Meta-analysis of molecular imaging of translocator protein in major depression

Molecular neuroimaging studies provide mounting evidence that neuroinflammation plays a contributory role in the pathogenesis of major depressive disorder (MDD). This has been the focus of a number of positron emission tomography (PET) studies of the 17-kDa translocator protein (TSPO), which is expressed by microglia and serves as a marker of neuroinflammation. In this meta-analysis, we compiled and analyzed all available molecular imaging studies comparing cerebral TSPO binding in MDD patients with healthy controls. Our systematic literature search yielded eight PET studies encompassing 238 MDD patients and 164 healthy subjects. The meta-analysis revealed relatively increased TSPO binding in several cortical regions (anterior cingulate cortex: Hedges' g = 0.6, 95% CI: 0.36, 0.84; hippocampus: g = 0.54, 95% CI: 0.26, 0.81; insula: g = 0.43, 95% CI: 0.17, 0.69; prefrontal cortex: g = 0.36, 95% CI: 0.14, 0.59; temporal cortex: g = 0.39, 95% CI: -0.04, 0.81).
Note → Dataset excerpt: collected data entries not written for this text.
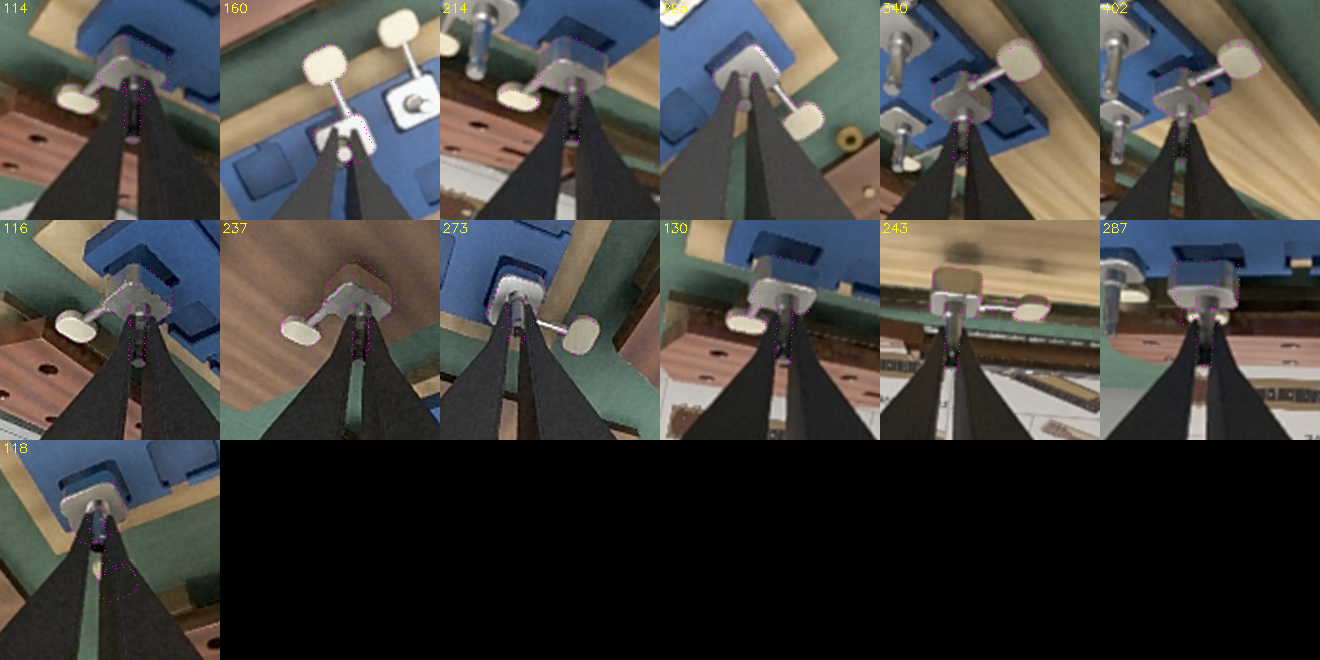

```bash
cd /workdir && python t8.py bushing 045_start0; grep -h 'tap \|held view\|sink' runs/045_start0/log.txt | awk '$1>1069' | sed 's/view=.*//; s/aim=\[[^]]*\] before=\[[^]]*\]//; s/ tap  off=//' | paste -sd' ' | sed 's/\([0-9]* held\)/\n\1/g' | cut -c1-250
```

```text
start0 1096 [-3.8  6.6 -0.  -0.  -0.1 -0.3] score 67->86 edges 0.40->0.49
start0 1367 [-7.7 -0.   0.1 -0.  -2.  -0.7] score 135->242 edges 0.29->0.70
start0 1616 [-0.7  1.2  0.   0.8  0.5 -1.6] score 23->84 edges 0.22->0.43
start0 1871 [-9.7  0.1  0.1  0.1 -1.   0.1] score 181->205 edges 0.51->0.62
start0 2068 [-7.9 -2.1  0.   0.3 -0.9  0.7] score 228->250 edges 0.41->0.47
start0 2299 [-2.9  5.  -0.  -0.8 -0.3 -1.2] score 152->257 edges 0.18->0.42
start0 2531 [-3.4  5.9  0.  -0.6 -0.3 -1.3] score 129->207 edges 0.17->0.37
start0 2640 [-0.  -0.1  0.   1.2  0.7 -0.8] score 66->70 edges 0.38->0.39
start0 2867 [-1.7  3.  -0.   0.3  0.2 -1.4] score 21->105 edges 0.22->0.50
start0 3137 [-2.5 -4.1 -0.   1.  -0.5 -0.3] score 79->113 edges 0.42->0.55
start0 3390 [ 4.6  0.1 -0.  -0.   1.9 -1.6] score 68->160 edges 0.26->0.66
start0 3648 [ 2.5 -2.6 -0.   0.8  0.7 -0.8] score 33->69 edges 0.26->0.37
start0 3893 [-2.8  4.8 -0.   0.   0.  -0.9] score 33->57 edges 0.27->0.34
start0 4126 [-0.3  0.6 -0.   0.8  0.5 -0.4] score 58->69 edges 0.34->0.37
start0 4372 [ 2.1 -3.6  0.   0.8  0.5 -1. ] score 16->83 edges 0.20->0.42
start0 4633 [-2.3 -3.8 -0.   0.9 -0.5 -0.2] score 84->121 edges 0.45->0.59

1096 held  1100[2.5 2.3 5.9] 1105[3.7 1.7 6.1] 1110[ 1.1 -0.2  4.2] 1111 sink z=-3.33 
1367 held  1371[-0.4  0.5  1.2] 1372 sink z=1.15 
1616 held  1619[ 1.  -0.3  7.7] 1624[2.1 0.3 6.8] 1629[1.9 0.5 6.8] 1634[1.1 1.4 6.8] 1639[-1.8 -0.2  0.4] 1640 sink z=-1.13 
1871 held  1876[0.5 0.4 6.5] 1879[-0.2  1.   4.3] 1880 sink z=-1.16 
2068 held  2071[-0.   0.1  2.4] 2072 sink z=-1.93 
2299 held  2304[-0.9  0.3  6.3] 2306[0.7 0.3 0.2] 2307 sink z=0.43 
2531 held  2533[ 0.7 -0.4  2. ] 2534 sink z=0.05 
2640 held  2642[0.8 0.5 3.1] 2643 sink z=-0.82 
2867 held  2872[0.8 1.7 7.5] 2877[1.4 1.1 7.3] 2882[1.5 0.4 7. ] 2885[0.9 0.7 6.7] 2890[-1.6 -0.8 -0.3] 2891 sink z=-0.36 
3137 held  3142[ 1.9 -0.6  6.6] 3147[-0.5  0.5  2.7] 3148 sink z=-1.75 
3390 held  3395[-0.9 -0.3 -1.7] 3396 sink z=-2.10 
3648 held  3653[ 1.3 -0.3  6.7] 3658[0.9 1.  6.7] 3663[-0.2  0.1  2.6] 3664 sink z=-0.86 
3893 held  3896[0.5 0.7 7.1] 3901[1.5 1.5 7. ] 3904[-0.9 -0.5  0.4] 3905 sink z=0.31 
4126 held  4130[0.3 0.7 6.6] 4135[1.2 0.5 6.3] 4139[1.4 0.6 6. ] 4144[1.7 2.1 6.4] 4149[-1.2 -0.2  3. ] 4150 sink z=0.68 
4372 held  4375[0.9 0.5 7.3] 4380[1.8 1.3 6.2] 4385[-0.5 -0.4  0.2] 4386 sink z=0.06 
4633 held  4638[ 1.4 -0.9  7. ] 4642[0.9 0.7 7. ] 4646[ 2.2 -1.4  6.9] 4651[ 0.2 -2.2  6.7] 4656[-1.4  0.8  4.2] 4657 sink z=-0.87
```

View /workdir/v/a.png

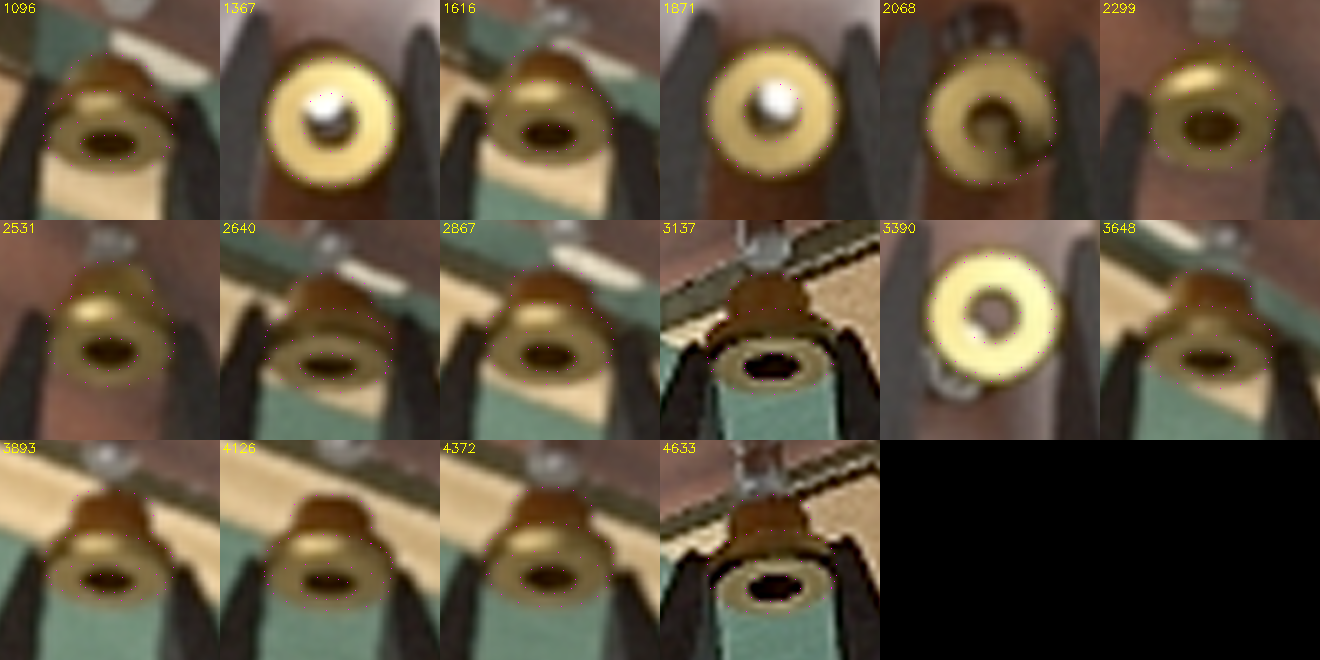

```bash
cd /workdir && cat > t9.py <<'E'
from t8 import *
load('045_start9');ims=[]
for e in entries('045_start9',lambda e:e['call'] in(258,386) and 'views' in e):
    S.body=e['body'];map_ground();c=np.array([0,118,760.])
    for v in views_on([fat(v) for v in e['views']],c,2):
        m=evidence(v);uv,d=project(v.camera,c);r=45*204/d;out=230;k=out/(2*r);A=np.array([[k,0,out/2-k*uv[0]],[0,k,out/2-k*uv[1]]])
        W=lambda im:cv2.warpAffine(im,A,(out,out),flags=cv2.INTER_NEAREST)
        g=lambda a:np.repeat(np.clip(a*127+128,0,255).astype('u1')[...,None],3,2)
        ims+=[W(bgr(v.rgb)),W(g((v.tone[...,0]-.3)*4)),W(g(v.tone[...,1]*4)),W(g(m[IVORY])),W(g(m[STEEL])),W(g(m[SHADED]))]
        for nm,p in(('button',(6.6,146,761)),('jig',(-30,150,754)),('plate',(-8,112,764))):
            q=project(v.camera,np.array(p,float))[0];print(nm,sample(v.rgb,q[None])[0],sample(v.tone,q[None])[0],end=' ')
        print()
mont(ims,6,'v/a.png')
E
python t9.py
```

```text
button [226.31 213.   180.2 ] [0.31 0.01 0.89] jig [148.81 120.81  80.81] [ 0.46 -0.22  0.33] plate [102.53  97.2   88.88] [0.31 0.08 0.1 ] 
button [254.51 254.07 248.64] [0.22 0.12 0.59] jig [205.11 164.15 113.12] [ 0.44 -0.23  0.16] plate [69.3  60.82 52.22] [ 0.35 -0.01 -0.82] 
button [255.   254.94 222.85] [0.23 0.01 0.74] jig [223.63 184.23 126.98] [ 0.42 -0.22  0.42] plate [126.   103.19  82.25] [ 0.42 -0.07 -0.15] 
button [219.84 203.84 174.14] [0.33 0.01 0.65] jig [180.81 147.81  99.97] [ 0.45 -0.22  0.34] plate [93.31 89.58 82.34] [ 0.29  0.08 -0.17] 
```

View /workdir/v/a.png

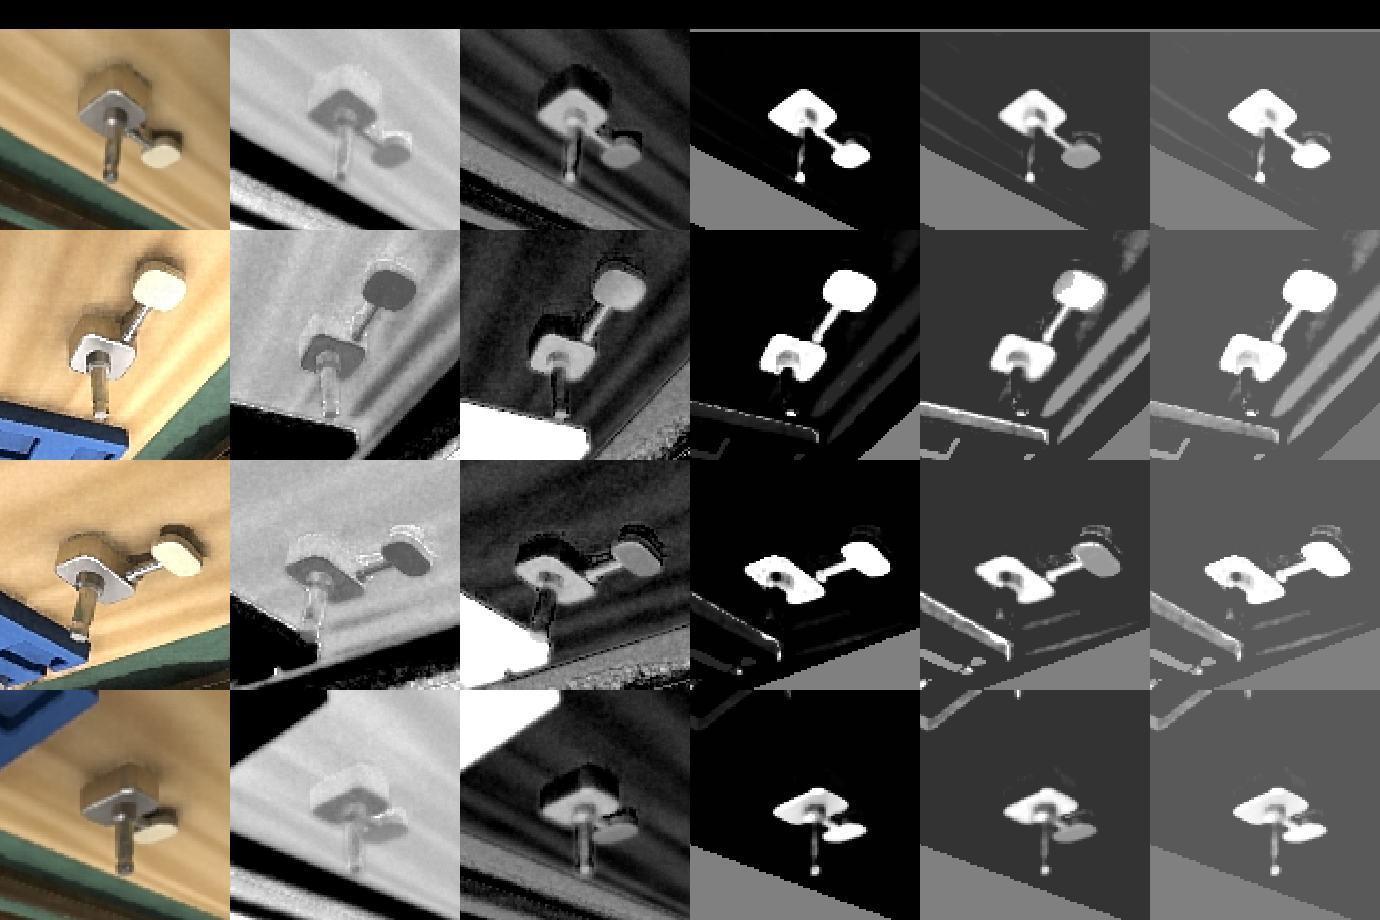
While the high range of effect size in the temporal cortex might reflect group-differences in body mass index (BMI), exploratory analyses failed to reveal any relationship between elevated TSPO availability in the other four brain regions and depression severity, age, BMI, radioligand, or the binding endpoint used, or with treatment status at the time of scanning. Taken together, this meta-analysis indicates a widespread & SIM;18% increase of TSPO availability in the brain of MDD patients, with effect sizes comparable to those in earlier molecular imaging studies of serotonin transporter availability and monoamine oxidase A binding.